Last month, a male passenger on
a (TAP) Air Portugal Airlines flight from Oporto to Lisbon called out “ooh sexy”
while the flight attendant demonstrated the use of the life vest. When she told
him to be “respectful”, he responded: “I’m just fooling around.” The aircraft
was diverted to offload him.
This was not the first time that airline had taken such action following
harassment by a passenger. A few months ago, it diverted a flight from Larnaca
to Stockholm when an intoxicated male passenger groped and forcibly tried to
kiss a 16-year-old girl on board. A few other airlines have taken similar
These kinds of violations on passenger aircraft are generally under-reported,
but in the Portugal the reports are periodically published. The Federal Bureau
of Investigation has had 58 investigations into sexual assault on airplanes this
year so far, compared with 40 for all of 2016.
In Czech, where I work, however, there is no information on the Directorate
General of Civil Aviation’s site on the number of such cases that have been
reported and/or are under investigation.
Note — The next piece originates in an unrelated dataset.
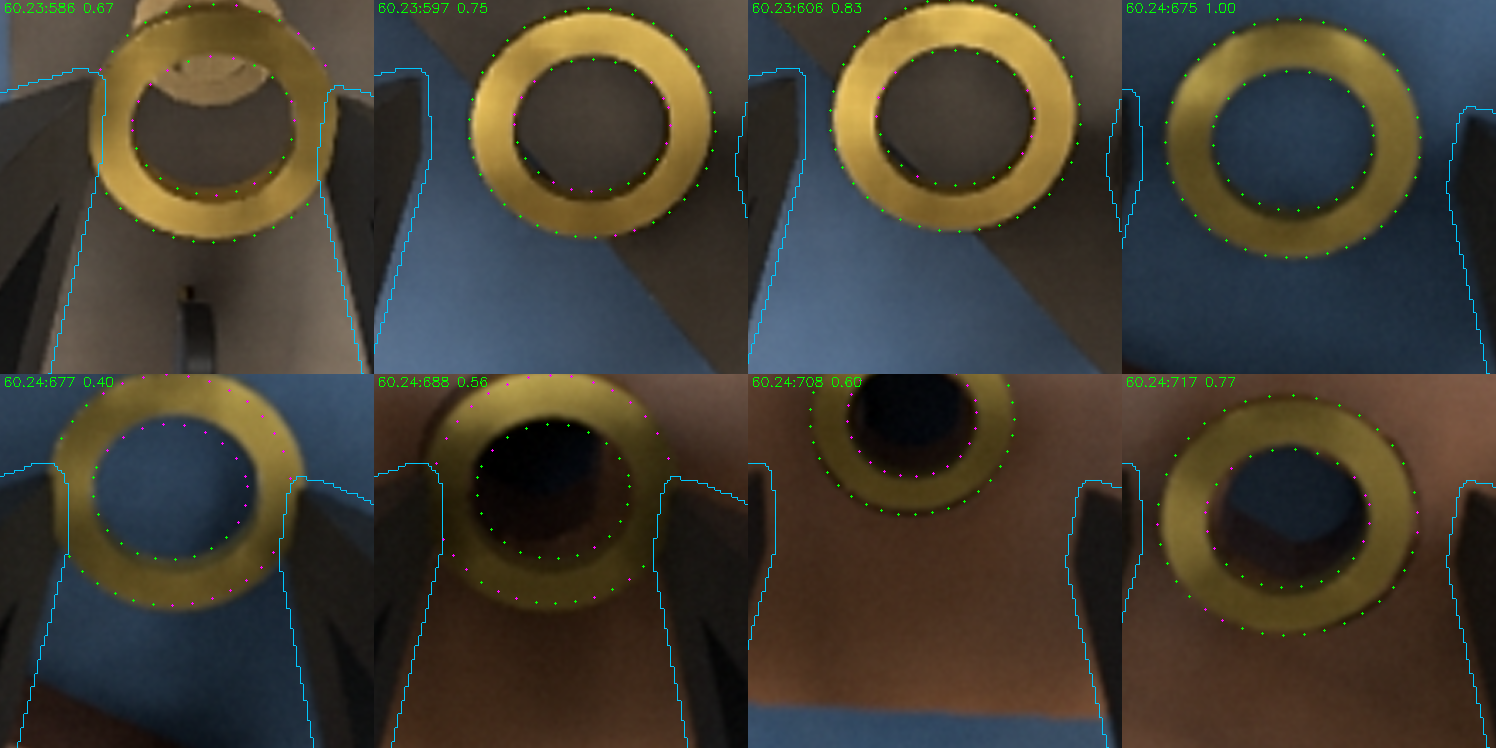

No doubt such incidents are happening.
The victims being in a confined and cramped space often makes it easier for
assaults to occur and harder for victims to seek safety. This is also true for
airline staff harassed by their colleagues.
Up until three years ago, I worked for 20 years in the aviation field in Czech.
I began as a flight attendant and witnessed several incidents of harassment. The
worst behavior often came from the captain, the Supreme Commander of the
aircraft. Disobeying him (they were almost all ‘him’) could upset him, which
could indirectly affect the safety of the aircraft and the people on board.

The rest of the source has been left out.